Alors que l'intérêt se tourne vers le Robusta en raison de l'augmentation des prix de l'Arabica, Petit Kwilu est bien placé pour tirer parti de cette tendance. COCOI explore également les chaînes de valeur locales, en s'approvisionnant en matériaux d'emballage en Ouganda et dans les pays voisins, afin de promouvoir une meilleure intégration régionale.
« Nous voyons des possibilités de créer des emballages dans le pays, et de construire ainsi des chaînes de valeur locales », explique Willy. « Avec l'émergence de nombreux petits entrepreneurs, l'établissement d'une société d'emballage en RDC serait une opportunité fantastique. Nous croyons au potentiel du café congolais et sommes déterminés à le voir prospérer tant au niveau local qu'international. »

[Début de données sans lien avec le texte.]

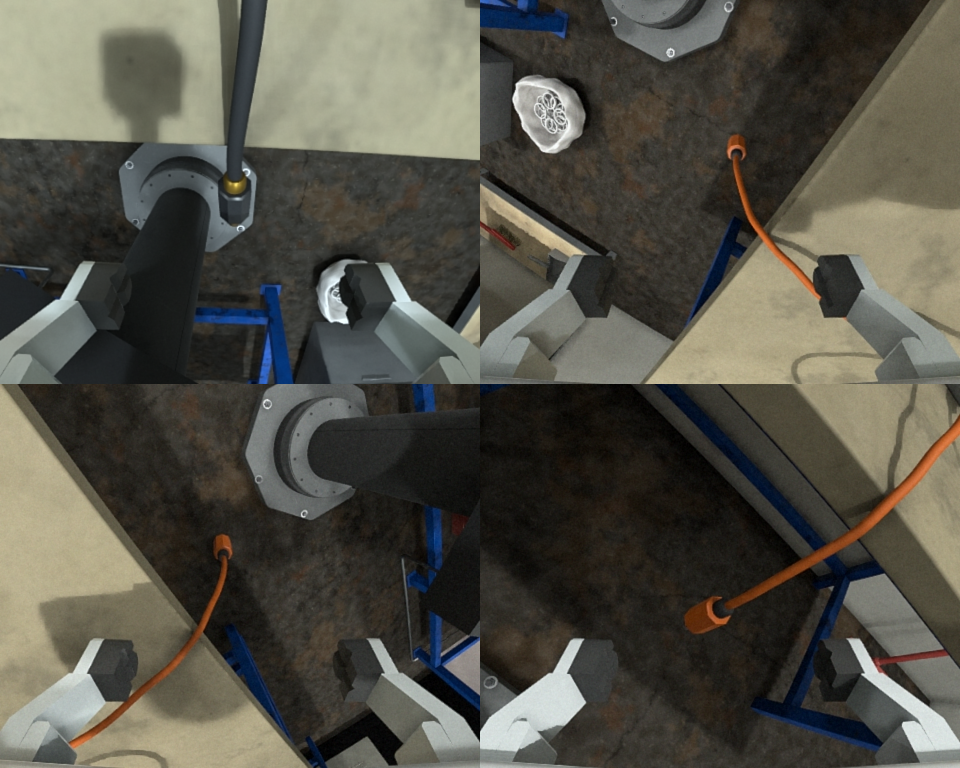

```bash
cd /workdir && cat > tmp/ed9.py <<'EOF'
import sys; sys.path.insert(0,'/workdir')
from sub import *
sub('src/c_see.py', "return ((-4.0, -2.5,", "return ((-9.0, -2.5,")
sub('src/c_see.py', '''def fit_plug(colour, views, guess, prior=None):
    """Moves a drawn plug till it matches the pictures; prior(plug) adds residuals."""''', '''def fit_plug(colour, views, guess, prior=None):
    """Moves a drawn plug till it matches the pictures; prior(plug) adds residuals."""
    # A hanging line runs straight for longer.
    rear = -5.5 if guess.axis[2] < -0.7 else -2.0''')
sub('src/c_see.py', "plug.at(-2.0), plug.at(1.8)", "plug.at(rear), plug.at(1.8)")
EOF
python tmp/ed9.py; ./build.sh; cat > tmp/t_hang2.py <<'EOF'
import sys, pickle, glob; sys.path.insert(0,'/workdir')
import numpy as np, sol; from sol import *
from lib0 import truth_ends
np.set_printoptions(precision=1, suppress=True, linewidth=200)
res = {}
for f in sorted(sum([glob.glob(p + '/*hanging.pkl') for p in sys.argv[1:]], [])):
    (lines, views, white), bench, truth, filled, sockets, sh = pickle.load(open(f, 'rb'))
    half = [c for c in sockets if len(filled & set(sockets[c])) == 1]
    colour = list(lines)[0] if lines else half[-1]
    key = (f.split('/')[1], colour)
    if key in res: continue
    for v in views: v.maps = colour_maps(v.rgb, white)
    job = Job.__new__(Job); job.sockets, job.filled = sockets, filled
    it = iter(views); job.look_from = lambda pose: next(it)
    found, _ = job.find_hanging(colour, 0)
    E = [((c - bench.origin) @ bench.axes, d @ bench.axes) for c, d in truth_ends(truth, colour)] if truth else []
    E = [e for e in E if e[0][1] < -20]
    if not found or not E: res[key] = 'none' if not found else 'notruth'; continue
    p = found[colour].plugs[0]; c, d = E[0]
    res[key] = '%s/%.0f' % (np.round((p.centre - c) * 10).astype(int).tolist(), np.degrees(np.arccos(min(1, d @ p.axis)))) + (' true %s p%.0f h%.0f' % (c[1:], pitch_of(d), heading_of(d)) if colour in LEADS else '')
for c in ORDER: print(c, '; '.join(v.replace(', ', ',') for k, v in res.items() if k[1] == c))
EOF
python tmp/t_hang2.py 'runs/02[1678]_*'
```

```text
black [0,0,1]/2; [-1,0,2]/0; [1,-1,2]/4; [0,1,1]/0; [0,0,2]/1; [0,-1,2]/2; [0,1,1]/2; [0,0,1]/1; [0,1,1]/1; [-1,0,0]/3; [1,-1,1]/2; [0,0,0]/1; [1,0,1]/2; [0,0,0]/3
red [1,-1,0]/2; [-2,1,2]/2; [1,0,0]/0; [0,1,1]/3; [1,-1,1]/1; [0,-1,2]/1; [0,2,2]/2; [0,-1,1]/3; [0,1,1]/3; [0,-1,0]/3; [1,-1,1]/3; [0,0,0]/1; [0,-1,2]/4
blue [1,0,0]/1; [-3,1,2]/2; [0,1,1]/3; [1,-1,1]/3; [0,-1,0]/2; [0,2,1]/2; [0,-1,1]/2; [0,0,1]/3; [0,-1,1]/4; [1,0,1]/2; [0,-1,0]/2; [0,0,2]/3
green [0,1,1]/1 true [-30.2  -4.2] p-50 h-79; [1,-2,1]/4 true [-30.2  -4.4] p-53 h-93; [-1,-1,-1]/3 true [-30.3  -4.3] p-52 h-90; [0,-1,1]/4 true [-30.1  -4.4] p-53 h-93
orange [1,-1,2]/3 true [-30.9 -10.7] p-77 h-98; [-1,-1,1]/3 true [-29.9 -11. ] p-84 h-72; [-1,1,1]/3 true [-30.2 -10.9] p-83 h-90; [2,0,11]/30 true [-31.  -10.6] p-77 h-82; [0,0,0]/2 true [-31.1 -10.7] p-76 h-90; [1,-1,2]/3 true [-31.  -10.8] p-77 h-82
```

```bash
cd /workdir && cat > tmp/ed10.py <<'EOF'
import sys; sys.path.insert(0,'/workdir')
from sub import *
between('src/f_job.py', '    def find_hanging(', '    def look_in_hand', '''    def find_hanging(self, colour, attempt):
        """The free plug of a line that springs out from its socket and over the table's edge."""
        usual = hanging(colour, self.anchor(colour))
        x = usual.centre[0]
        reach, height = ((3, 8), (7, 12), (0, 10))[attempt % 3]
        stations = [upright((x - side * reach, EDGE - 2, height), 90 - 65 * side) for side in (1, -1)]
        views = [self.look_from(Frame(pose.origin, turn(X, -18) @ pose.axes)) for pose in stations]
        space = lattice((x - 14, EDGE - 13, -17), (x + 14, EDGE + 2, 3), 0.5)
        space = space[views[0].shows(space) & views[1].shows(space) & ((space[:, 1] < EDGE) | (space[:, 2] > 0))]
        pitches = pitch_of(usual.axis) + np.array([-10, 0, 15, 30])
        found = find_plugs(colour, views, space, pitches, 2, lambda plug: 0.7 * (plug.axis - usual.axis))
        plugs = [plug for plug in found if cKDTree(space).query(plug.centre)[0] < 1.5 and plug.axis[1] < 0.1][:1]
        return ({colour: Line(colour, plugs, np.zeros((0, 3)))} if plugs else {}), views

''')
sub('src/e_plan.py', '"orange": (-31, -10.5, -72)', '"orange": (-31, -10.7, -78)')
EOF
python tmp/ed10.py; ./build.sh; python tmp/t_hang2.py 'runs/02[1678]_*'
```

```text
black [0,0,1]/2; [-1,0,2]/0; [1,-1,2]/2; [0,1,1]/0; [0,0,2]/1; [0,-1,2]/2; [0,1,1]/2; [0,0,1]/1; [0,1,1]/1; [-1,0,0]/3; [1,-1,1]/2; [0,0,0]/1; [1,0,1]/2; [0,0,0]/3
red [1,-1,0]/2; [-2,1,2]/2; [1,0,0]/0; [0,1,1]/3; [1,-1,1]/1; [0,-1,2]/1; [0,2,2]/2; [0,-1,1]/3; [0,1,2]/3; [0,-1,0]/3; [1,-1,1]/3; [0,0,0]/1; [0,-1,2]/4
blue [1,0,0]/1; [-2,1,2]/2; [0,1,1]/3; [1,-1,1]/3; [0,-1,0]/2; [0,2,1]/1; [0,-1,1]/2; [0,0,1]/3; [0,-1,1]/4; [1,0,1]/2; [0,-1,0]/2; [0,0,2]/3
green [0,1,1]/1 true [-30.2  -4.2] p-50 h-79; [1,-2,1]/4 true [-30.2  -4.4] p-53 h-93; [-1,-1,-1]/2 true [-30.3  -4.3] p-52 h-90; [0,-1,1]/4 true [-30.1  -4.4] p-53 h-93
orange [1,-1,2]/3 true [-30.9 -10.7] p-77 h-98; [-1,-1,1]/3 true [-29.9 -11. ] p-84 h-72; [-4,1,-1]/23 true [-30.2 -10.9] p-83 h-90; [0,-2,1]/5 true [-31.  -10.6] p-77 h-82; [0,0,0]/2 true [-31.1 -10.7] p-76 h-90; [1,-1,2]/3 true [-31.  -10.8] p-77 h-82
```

Petit Kwilu est une lueur d'espoir pour le secteur du café en RDC. Il prouve qu'avec les bons investissements, les bons partenariats et un engagement de qualité, le café Robusta peut briller sur la scène mondiale.
COCOI a établi un partenariat avec le Centre du commerce international (ITC) dans le cadre du programme ACP Business-Friendly, financé par l'Union européenne, pour développer la variété Petit Kwilu et sa commercialisation en collaboration avec l'ONAPAC. Les activités du programme en RDC visent l'amélioration des techniques de culture, la formation des agriculteurs et la mise en place de chaînes d'approvisionnement durables. Ces efforts ont non seulement permis d'améliorer la qualité du café, mais aussi d'autonomiser les communautés locales en créant de nouvelles opportunités économiques.